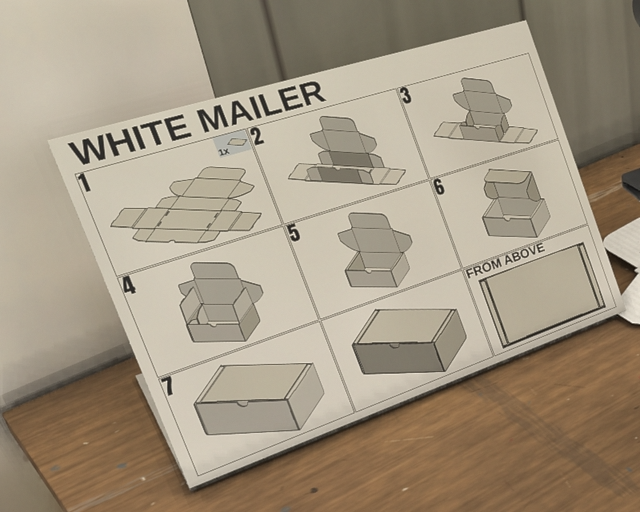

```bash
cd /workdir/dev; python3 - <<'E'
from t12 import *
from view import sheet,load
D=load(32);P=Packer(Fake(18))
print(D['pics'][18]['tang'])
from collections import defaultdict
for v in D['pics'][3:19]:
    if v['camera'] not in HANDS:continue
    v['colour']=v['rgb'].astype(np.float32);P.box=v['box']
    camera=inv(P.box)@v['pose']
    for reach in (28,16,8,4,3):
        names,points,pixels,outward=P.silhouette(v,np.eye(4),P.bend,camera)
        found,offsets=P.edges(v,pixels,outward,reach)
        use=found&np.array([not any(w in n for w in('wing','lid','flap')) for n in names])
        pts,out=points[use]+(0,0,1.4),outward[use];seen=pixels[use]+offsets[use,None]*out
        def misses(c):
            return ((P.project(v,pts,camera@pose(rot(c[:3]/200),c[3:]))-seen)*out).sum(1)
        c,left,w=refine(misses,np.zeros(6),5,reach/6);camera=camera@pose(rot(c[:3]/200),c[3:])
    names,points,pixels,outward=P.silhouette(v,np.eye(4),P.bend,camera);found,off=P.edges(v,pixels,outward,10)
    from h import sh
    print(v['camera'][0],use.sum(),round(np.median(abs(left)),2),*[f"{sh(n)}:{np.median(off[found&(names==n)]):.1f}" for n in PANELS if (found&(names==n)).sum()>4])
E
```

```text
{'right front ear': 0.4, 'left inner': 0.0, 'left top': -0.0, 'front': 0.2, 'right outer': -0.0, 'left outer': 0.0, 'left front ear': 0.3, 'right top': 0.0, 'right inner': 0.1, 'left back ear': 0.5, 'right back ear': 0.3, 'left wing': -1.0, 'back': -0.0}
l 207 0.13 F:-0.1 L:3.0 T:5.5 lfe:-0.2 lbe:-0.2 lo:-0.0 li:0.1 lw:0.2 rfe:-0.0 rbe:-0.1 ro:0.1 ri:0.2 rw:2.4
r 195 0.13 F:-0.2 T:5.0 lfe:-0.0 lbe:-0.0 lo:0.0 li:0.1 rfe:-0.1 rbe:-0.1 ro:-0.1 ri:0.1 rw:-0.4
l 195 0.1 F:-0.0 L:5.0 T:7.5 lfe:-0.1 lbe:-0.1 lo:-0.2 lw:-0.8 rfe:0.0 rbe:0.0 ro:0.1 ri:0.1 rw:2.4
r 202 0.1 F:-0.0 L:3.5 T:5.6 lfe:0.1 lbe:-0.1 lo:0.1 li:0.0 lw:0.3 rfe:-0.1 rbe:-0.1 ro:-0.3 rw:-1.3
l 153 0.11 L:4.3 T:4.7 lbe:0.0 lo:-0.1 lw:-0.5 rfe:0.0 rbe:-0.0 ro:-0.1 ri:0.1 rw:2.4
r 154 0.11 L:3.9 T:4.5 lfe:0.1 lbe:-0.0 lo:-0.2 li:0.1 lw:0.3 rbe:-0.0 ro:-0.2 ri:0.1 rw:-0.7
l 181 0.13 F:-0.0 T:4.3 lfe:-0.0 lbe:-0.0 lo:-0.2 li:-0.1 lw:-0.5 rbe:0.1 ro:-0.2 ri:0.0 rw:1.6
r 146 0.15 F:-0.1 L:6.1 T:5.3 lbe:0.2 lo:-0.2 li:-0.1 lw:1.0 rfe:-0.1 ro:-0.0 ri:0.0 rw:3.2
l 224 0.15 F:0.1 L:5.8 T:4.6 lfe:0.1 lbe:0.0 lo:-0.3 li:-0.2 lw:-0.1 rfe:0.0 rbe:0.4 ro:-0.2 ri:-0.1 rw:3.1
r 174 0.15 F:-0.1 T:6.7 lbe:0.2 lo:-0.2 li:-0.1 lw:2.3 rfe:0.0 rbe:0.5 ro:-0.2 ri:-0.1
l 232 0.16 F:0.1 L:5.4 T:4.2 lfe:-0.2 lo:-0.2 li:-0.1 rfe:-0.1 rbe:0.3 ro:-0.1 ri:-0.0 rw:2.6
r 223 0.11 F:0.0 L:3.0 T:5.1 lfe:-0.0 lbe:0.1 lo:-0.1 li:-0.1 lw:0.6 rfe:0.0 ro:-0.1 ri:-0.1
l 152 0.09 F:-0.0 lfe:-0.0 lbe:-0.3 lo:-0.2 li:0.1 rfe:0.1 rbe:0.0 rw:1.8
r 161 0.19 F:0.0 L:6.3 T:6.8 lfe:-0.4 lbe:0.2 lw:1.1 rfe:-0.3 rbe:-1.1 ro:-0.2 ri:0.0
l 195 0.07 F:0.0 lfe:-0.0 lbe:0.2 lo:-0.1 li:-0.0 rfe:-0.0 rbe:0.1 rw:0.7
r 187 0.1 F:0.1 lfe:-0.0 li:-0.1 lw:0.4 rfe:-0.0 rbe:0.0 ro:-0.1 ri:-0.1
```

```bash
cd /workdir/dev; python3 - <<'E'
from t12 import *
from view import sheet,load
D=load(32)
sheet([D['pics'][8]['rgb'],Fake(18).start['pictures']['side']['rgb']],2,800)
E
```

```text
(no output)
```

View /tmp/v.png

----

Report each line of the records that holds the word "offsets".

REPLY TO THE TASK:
        found,offsets=P.edges(v,pixels,outward,reach)
        pts,out=points[use]+(0,0,1.4),outward[use];seen=pixels[use]+offsets[use,None]*out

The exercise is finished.